Certainly there are enough historical examples of this- see pretty much any pre-20th century account of bubonic plague or cholera epidemics.
posted by TheWhiteSkull at 12:06 PM on August 21, 2007


Ahhh, I see what you did there. When most people get virulent smallpox, they immediately head to a major city, run around waving their arms and hugging people, and then upload the video to YouTube. An excellent simulation of real-life epidemics.

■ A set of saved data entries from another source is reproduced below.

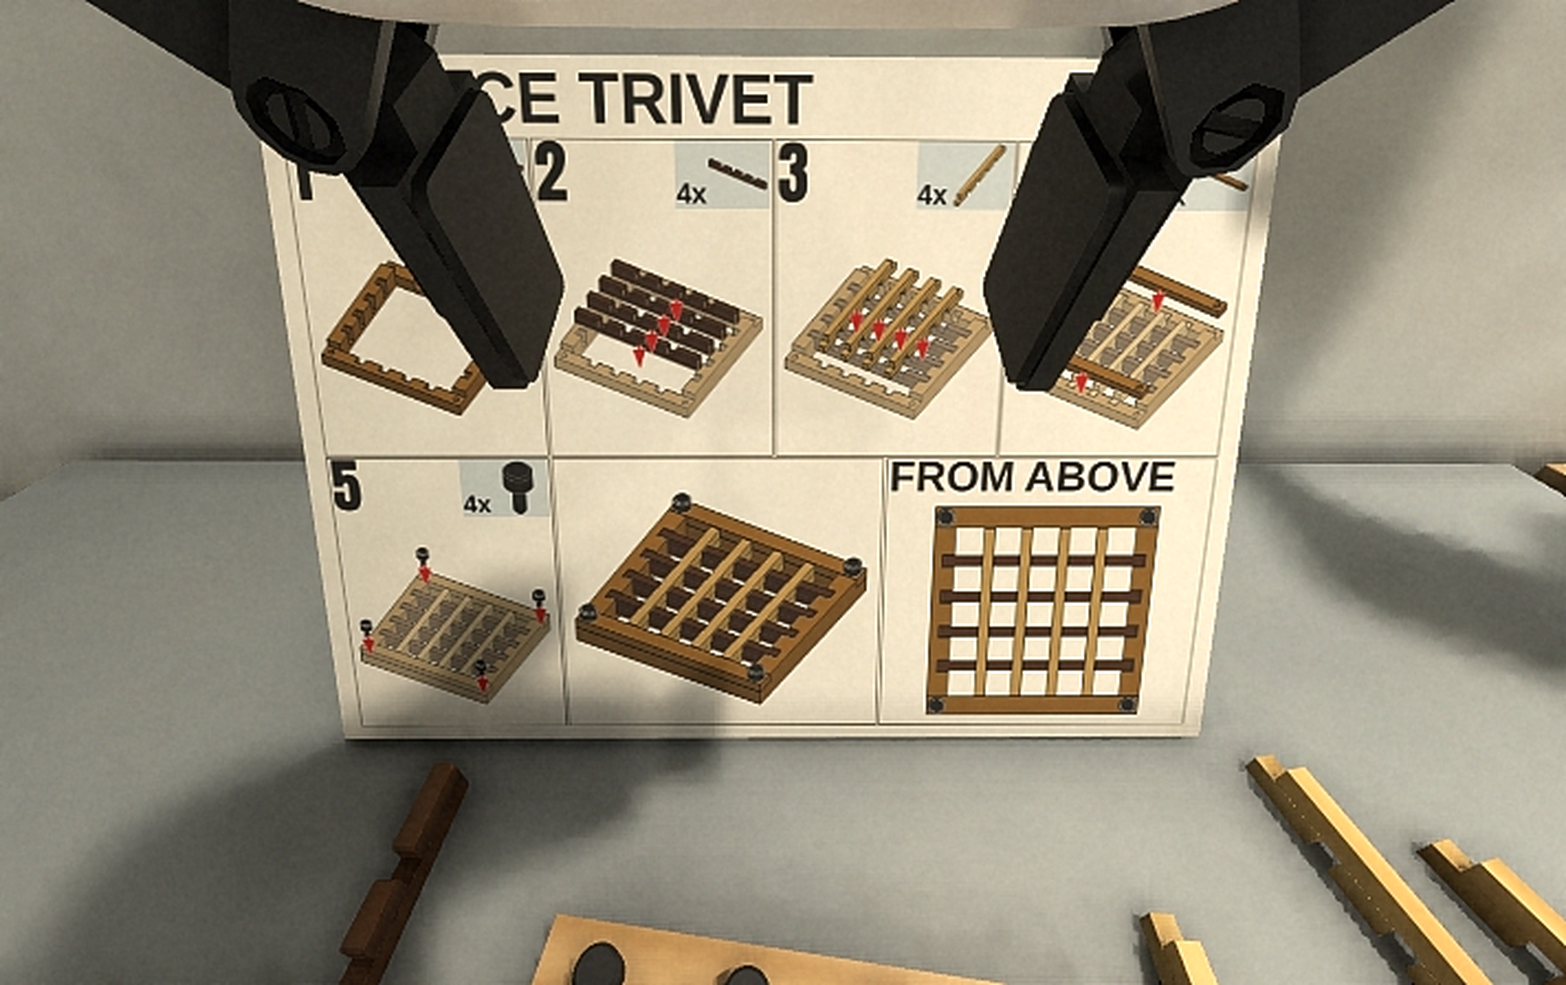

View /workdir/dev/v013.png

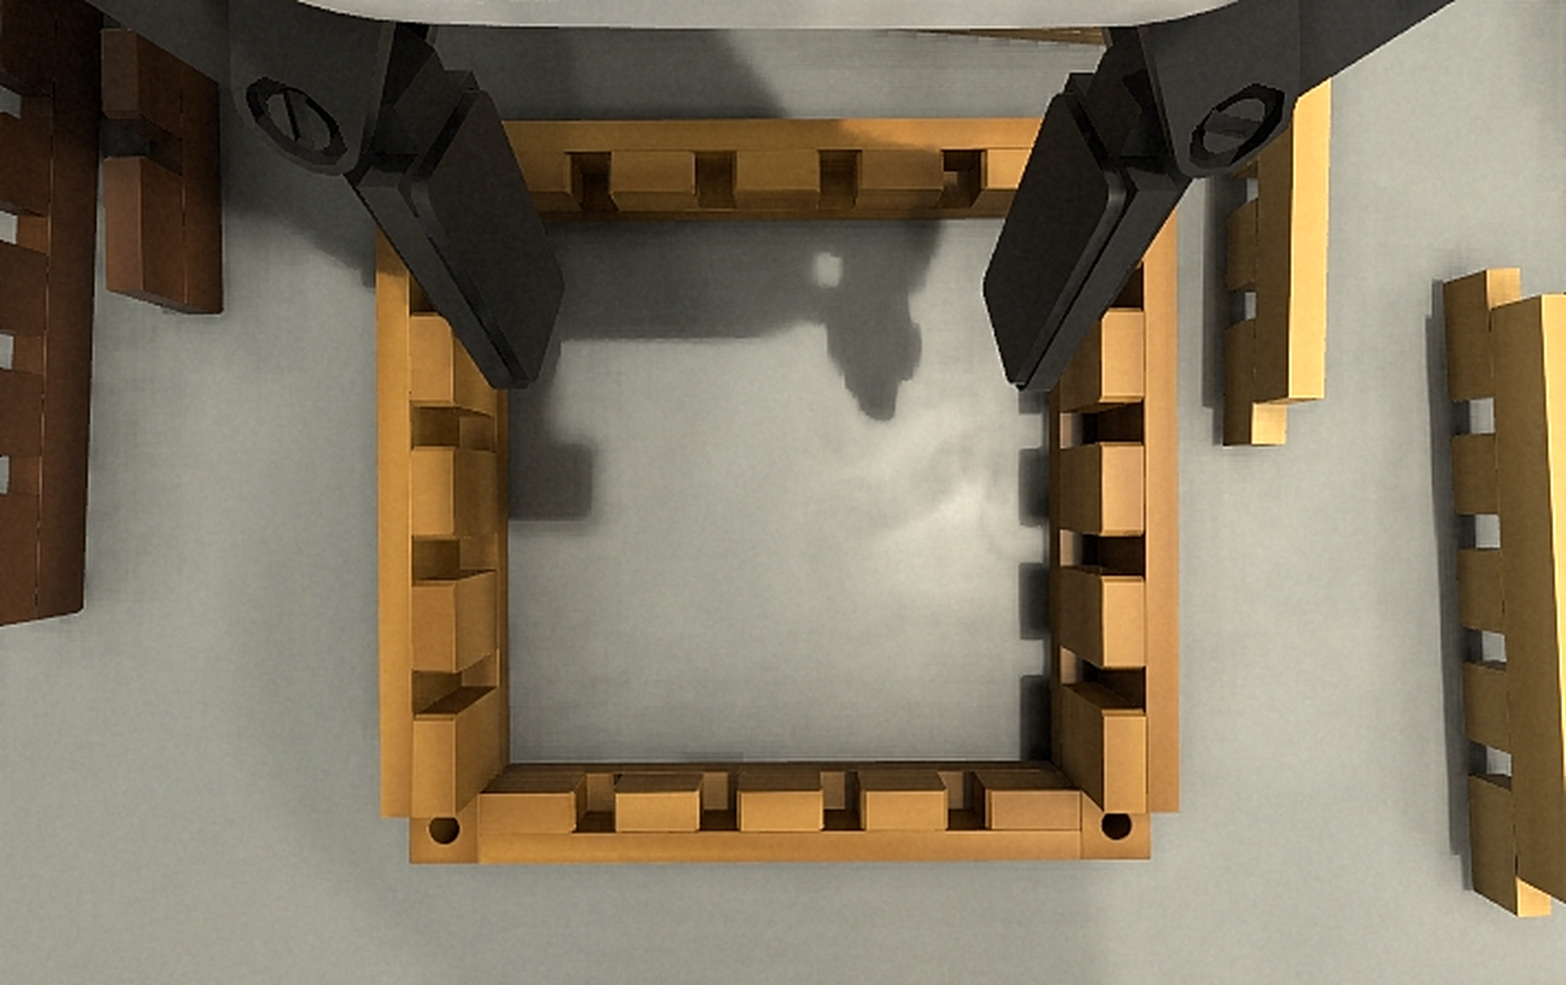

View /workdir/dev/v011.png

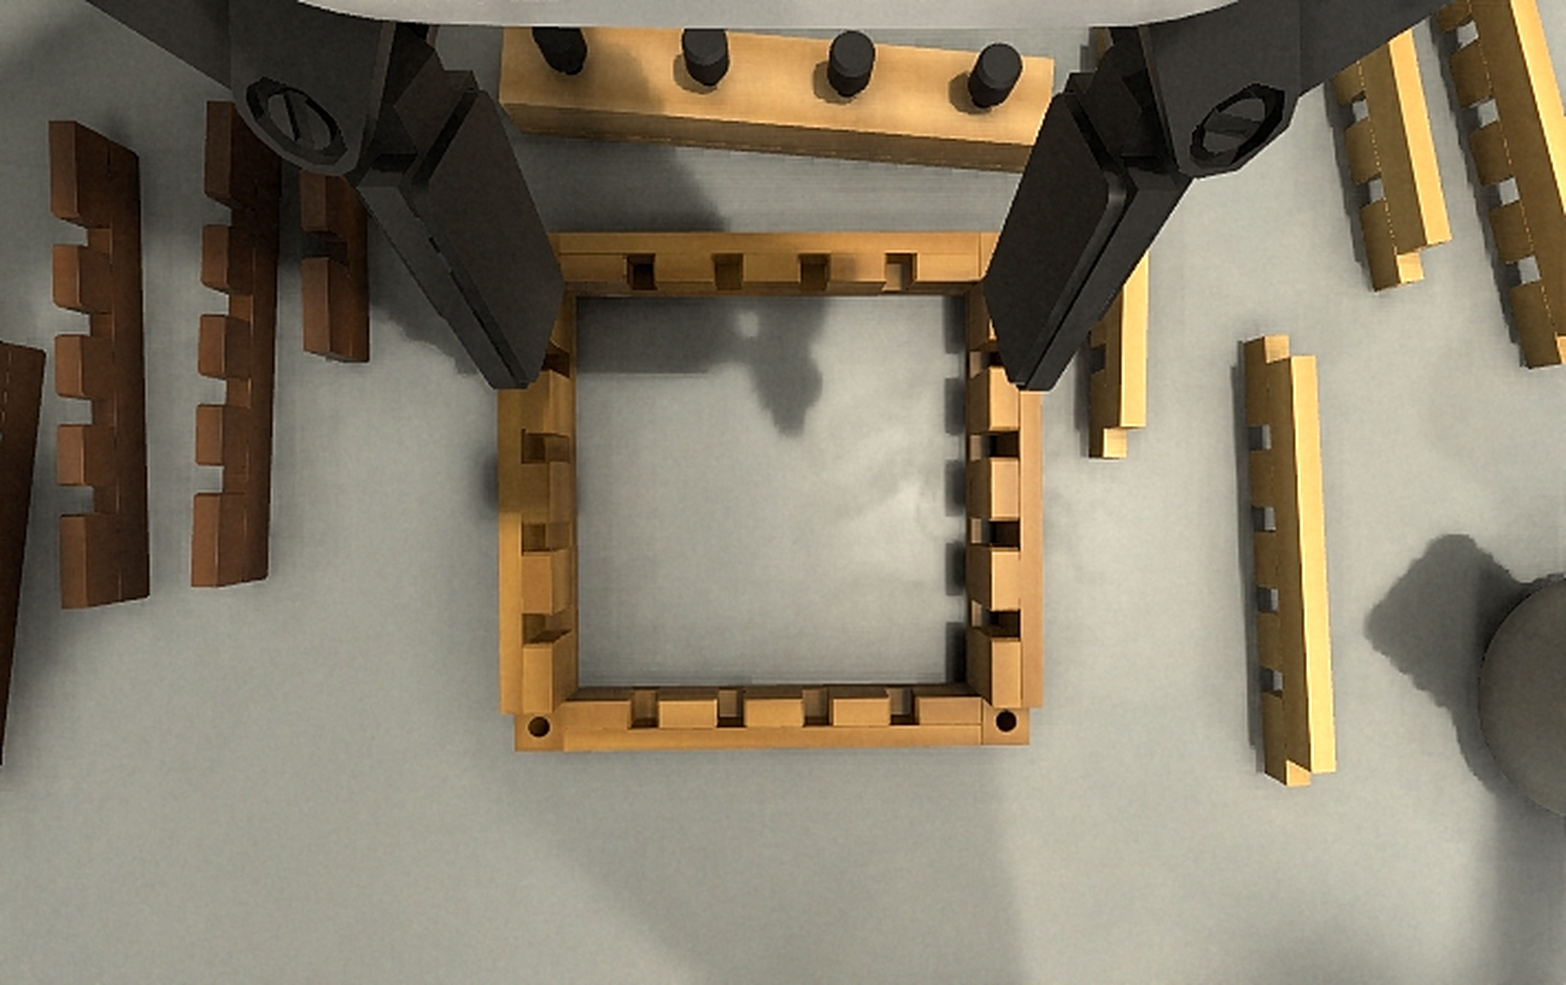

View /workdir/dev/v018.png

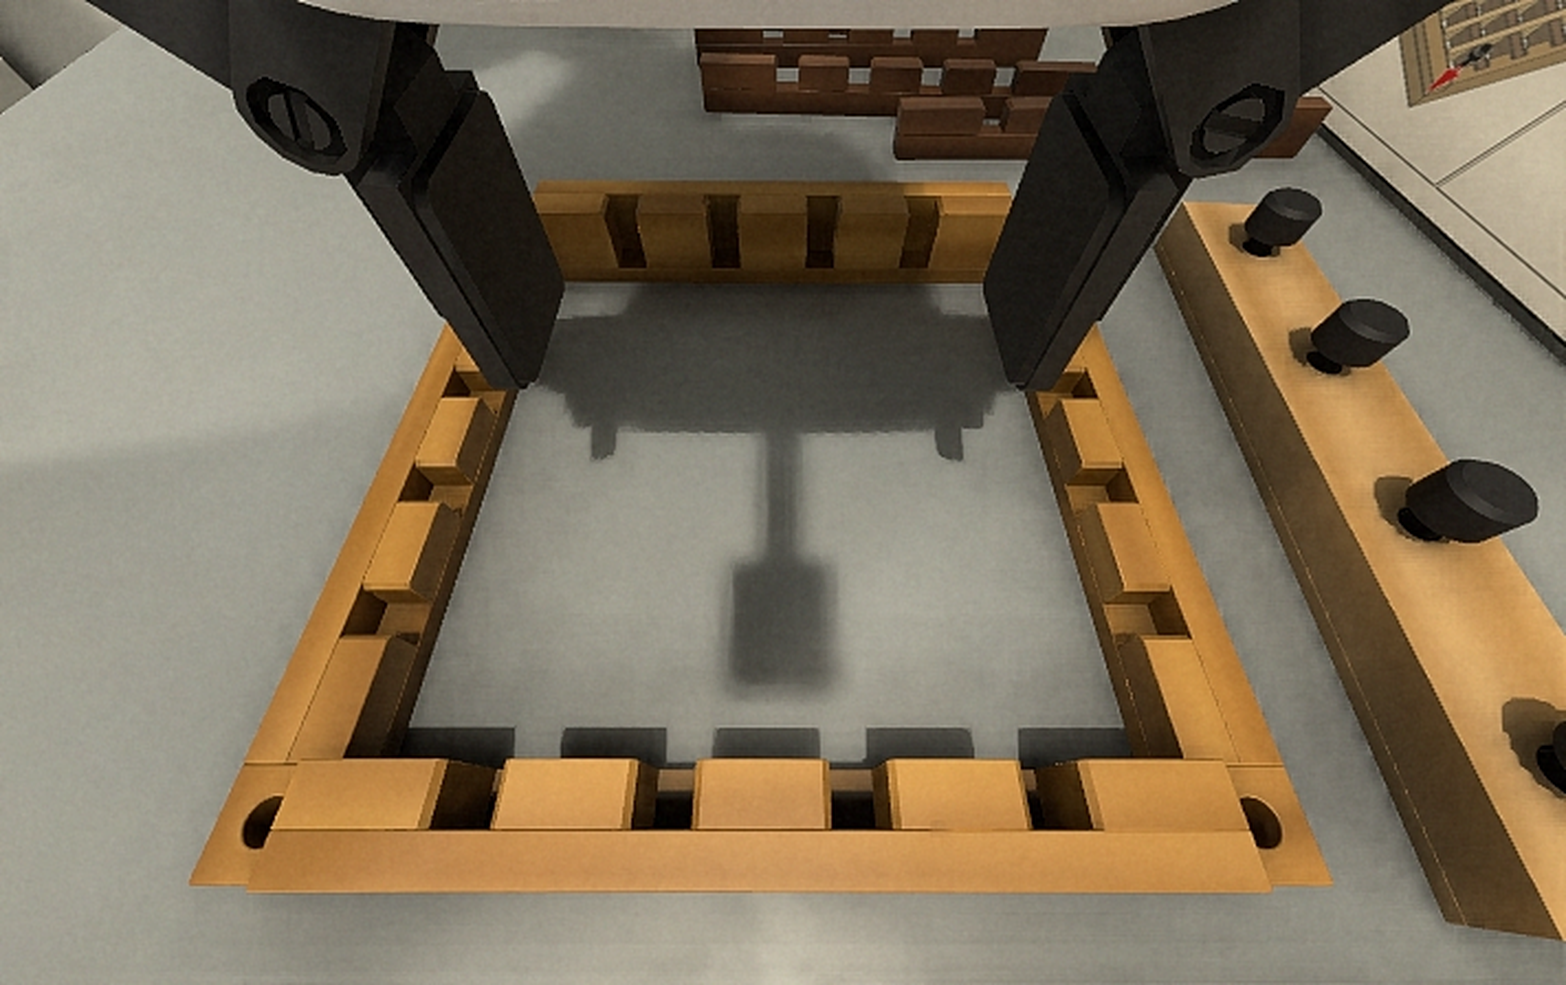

Not to mention the side bonuses of the free internet PR and getting to spend all your research budget playing WoW.
posted by spiderwire at 12:38 PM on August 21, 2007


I didn't do WoW. I did City of Heroes. Doctor Vahzilok was a low level baddie who'd give you a disease in the final plot arc against him. You'd have the disease at the end of one instance and it'd stay with you as you completed the following instances until your character found a cure. It essentially lowered your defenses a bit and added a graphic to your character that looked like flies buzzing around your head, and then there was the accompanying sound effect. It wasn't communicable. Essentially, it was cute. Funny. Occasionally annoying or frustrating. Essentially, CoH is antiseptic. Because of concerns of PvP and griefing (what I would equate to 'stupid factor' behaviors), CoH is coded so that nothing you do really adversely affects anyone around you. At most, someone will get Whirlwind and put it on automatic then hang out at the tram in Talos Island to annoy anyone who visits that zone. That's about as bad as I recall it getting.

If CoH had had a few 'instances' like this Blood Curdling Disease thing, it might have made it interesting enough for me not to have left... or I mighta left sooner if I'd gotten sick for no good reason, and it wasn't 'cute'.
posted by ZachsMind at 12:55 PM on August 21, 2007


Video of the plague laying waste to the city of Orgimmar (warning: music).

I was playing back then, but I don't think this happened on my server, at least not on the Horde side. Pity, because I remember it being talked about in the mainstream media, which I found more interesting than the "plague" itself. Especially since it wasn't all that different from the "living bomb" trick that had been known by WoW players for a while (and which I believe is mentioned in the Wiki link).

Still though, being picked for backstabbyness every time without any insight into the mechanics of it was just lame.

That's why you stand with your back to a wall, so that she can't get behind you to ambush you when she's stealthed. Noob!
posted by good in a vacuum at 1:12 PM on August 21, 2007


I fucking hated that instance. My guild was tight-knit but always hovering around 15 hardcore members -- so we'd run ZG with our newbies and eventually it got so frustrating that the guild broke up.

Smaller instances are easier to get together decent groups for, and if someone screws up you generally know who did it. Larger instances have more room for error -- a lot of good people makes up for some error, so you can sorta guide the new people along without having them wreck everything. 20-mans are the worst. One or two idiots can easily tank the raid.

I was priest class leader (i.e., in charge of the healers) and I can't even tell you how frustrating it was. Every night it was re-explaining what overhealing is, or how the 5SR works, or how heal agro works, what a main tank and an offtank is, what a heal assignment is, why "DPS out" is an important message to watch for... and then getting killed covering for dipshits who don't know how to listen to directions... and then having to parse through huge combat logs to prove to someone that NO, you were the one who broke CC... I really hate ZG.

MC is so much easier -- "heal the tank in your group." OK, done.
posted by spiderwire at 6:38 PM on August 21, 2007


I'm not sure if the idea of waiting around in a virtual STD clinic to get tested for herpes would make me more or less likely to try out Second Life.